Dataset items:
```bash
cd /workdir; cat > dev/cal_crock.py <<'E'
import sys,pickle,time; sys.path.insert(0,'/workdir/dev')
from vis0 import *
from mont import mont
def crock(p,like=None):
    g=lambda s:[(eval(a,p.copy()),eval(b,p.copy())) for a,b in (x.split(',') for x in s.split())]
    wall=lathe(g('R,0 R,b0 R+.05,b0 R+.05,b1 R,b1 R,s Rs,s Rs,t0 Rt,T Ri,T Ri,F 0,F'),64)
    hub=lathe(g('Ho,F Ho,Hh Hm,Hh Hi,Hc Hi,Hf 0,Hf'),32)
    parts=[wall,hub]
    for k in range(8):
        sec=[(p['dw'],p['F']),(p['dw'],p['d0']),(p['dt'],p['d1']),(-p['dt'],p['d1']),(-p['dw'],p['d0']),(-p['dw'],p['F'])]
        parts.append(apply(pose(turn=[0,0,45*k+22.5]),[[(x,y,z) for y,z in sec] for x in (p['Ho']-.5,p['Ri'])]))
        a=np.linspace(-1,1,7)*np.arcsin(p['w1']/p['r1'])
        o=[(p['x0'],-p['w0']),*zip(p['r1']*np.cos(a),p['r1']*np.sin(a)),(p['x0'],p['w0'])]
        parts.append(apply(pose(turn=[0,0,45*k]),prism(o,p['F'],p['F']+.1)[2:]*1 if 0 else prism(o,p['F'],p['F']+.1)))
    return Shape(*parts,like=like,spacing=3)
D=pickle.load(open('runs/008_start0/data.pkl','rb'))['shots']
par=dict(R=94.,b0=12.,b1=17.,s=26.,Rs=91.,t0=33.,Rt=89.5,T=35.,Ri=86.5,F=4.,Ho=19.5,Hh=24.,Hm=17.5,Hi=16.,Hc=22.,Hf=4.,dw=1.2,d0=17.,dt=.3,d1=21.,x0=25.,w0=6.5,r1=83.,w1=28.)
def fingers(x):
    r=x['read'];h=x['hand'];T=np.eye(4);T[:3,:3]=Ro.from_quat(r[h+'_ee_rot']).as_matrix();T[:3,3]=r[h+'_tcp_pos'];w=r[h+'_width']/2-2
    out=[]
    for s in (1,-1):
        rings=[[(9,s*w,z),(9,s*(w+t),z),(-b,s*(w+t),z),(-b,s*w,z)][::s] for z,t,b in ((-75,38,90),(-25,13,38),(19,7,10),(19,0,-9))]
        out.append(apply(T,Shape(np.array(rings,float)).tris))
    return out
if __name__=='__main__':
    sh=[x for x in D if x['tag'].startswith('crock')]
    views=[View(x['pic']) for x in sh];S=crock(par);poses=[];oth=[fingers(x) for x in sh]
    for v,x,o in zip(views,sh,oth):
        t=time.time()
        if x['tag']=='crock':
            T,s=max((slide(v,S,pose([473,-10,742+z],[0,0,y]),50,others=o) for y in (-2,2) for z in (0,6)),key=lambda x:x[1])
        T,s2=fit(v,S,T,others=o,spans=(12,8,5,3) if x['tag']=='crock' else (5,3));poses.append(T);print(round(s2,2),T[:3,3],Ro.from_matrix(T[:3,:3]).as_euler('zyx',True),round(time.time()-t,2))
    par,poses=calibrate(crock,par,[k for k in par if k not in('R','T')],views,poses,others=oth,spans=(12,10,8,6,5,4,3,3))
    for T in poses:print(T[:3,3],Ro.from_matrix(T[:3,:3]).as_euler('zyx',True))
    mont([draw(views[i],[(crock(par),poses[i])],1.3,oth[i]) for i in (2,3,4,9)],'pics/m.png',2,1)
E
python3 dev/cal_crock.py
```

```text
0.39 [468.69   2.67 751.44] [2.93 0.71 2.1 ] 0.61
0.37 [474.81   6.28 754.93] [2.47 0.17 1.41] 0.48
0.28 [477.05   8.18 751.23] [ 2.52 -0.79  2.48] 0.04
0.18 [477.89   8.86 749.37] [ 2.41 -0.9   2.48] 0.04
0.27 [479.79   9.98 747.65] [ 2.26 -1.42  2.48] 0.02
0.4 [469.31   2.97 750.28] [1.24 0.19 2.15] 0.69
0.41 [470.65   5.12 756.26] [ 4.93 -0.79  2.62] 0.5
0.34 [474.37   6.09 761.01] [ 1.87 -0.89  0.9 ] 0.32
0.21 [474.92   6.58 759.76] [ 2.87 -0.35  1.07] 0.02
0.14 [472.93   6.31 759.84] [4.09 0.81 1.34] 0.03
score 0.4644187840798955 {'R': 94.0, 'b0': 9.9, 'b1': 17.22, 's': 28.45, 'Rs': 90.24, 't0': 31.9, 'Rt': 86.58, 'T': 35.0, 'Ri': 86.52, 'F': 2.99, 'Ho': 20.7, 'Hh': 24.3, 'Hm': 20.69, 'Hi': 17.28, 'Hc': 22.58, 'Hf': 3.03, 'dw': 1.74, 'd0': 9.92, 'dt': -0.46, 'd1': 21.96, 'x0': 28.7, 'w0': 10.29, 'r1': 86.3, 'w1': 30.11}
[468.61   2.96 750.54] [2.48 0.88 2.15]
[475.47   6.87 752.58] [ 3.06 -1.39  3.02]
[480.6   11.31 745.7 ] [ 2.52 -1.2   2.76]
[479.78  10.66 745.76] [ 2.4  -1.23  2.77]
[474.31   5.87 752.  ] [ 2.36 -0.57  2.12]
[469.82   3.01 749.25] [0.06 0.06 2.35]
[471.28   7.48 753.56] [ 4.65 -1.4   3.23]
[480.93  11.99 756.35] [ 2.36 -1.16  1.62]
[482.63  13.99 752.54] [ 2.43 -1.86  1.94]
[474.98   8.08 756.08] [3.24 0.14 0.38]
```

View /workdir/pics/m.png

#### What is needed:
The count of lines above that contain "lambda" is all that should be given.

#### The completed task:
2